On December 4, 2018, the U.S. Small Business Administration (“SBA”) issued a proposed rule (“Rule”) to implement several provisions of the National Defense Authorization Acts (“NDAA”) of 2016 and 2017 and the Recovery Improvements for Small Entities After Disaster Act of 2015 (“RISE Act”), as well as other clarifying amendments. The Rule will likely garner a lot of attention in the coming weeks, as it proposes a number of sweeping amendments that could have a significant impact on small business government contracting.
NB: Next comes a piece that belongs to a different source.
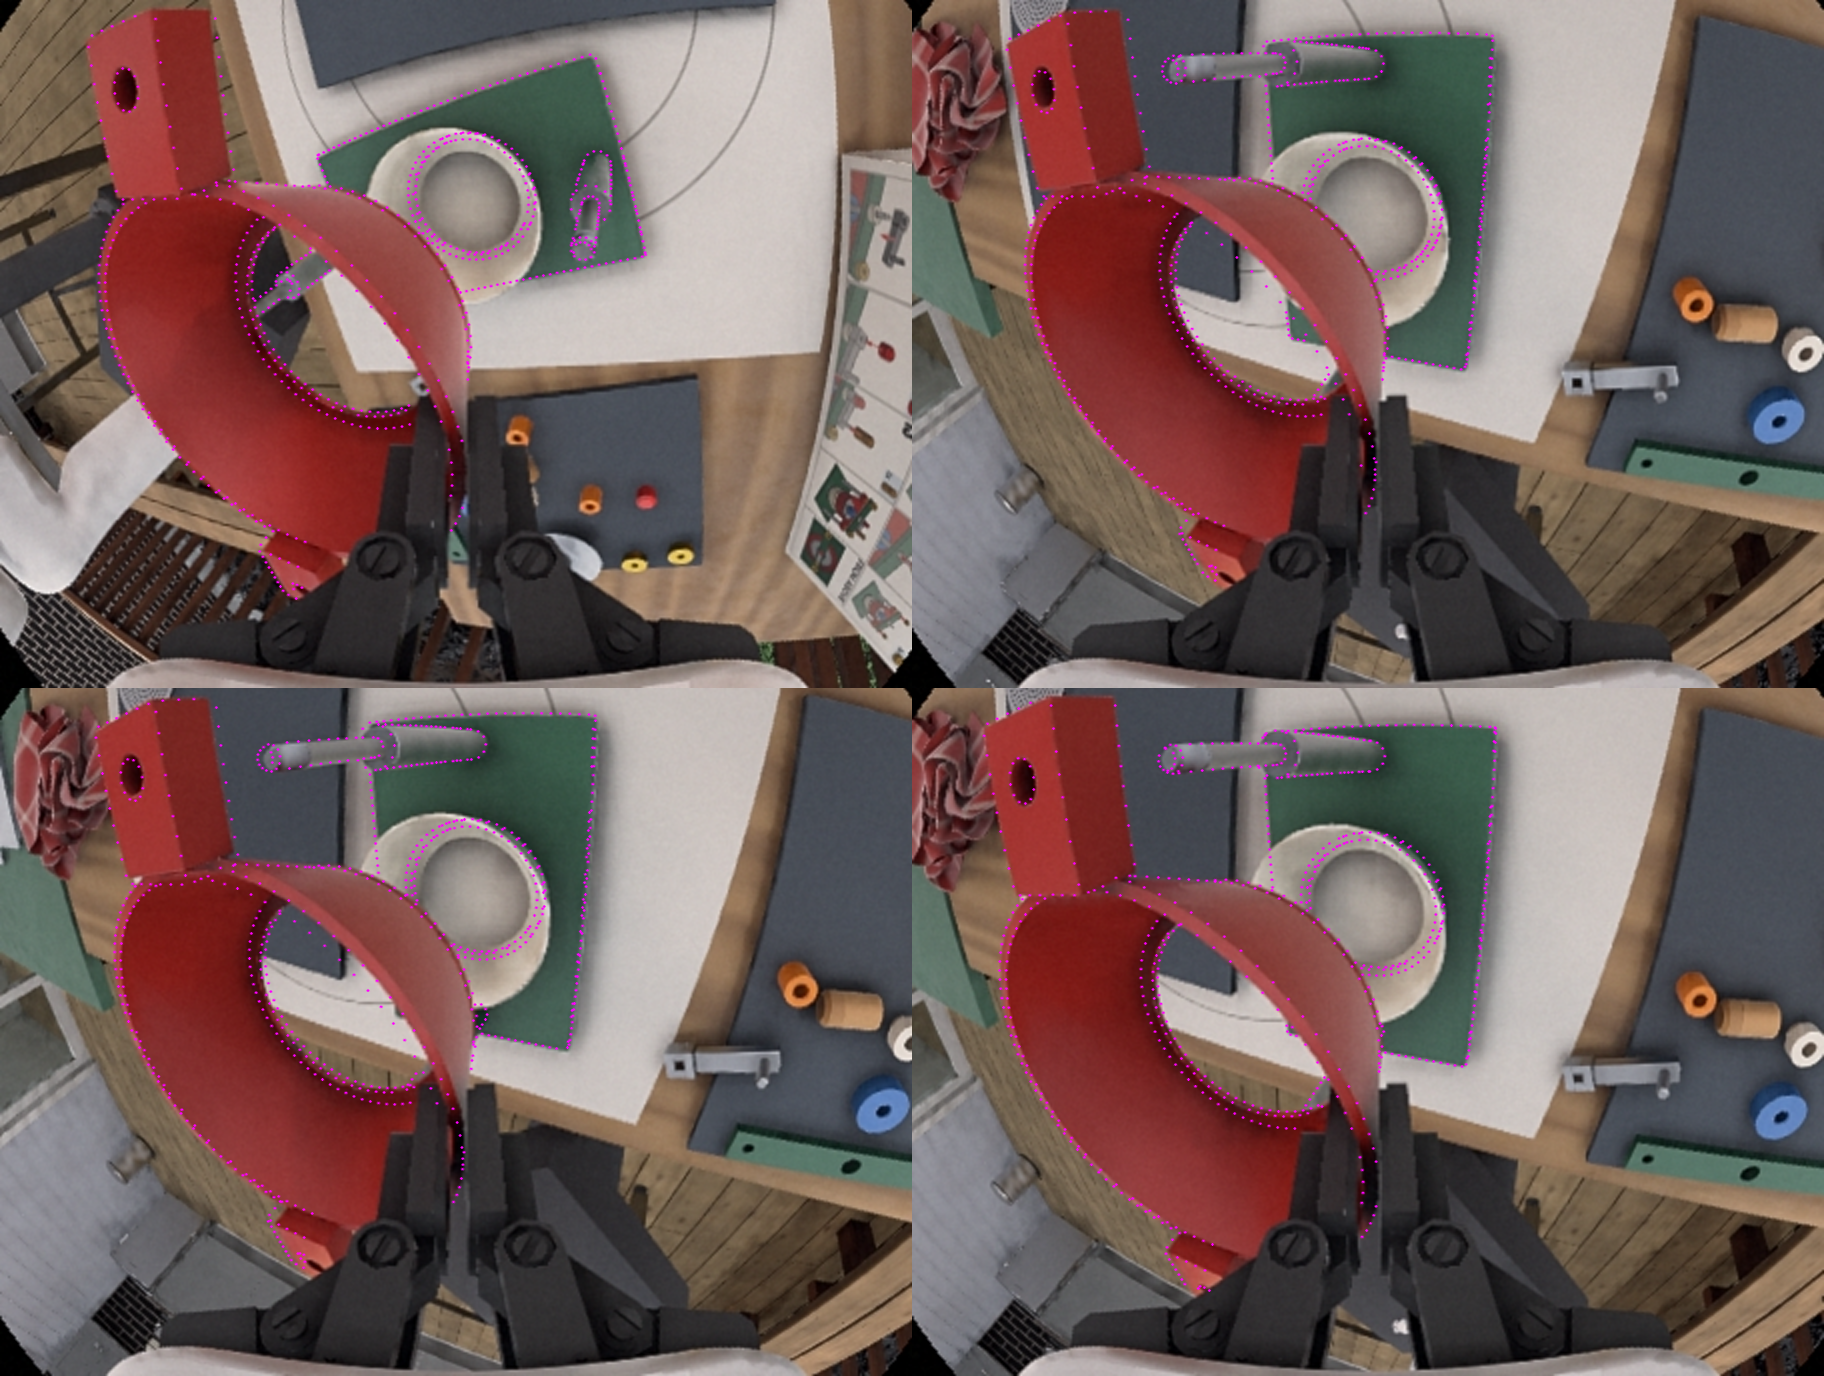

Indeed, the proposed revisions address key small business issues such as subcontracting plans, the non-manufacturer rule (“NMR”), Information Technology Value Added Reseller (“ITVAR”) procurements, limitations on subcontracting (“LOS”), recertification, size determinations, and the ostensible subcontractor rule. Below, we summarize some of the more notable amendments that will impact small business procurement.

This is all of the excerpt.